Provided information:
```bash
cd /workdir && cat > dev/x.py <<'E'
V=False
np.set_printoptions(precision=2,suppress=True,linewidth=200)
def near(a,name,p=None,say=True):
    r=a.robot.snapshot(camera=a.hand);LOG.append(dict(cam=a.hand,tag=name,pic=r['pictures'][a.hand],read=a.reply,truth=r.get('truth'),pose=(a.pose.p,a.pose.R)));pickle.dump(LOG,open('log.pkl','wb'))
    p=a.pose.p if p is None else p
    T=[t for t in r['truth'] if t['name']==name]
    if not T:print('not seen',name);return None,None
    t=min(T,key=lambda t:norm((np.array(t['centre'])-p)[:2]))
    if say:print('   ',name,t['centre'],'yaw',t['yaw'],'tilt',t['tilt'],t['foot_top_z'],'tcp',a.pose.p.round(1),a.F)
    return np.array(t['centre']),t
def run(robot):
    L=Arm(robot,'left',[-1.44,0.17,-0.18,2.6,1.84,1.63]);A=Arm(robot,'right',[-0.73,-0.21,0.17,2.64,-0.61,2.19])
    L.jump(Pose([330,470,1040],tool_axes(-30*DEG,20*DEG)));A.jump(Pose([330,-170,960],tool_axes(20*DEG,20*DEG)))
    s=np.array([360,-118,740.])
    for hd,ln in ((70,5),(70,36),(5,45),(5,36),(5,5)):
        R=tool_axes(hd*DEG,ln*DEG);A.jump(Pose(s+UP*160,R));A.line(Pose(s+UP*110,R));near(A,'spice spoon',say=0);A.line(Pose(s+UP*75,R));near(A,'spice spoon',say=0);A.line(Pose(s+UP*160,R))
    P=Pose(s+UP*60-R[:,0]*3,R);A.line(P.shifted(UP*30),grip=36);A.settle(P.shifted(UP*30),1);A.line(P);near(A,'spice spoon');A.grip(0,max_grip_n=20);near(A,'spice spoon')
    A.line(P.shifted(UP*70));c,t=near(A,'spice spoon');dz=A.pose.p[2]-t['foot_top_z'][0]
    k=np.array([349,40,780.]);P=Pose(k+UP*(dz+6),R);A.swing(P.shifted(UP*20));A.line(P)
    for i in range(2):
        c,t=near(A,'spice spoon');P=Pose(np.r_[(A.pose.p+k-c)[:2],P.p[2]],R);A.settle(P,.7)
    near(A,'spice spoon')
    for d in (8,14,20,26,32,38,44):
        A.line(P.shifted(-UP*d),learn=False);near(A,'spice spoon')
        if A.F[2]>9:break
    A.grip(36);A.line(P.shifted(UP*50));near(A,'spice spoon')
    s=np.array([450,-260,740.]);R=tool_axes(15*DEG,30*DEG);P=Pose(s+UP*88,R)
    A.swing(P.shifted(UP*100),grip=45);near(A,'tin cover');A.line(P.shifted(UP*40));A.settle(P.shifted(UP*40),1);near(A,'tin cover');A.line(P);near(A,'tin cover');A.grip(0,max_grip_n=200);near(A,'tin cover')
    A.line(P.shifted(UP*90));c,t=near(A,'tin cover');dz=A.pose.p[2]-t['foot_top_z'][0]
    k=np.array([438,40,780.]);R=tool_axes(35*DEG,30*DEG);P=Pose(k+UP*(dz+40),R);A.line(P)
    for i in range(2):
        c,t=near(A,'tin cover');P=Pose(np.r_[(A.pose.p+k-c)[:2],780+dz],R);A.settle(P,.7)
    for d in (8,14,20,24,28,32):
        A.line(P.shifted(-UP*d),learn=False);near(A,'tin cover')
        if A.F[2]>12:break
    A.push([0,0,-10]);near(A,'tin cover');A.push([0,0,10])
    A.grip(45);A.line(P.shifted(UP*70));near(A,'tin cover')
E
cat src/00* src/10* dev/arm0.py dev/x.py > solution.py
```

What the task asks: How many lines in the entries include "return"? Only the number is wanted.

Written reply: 2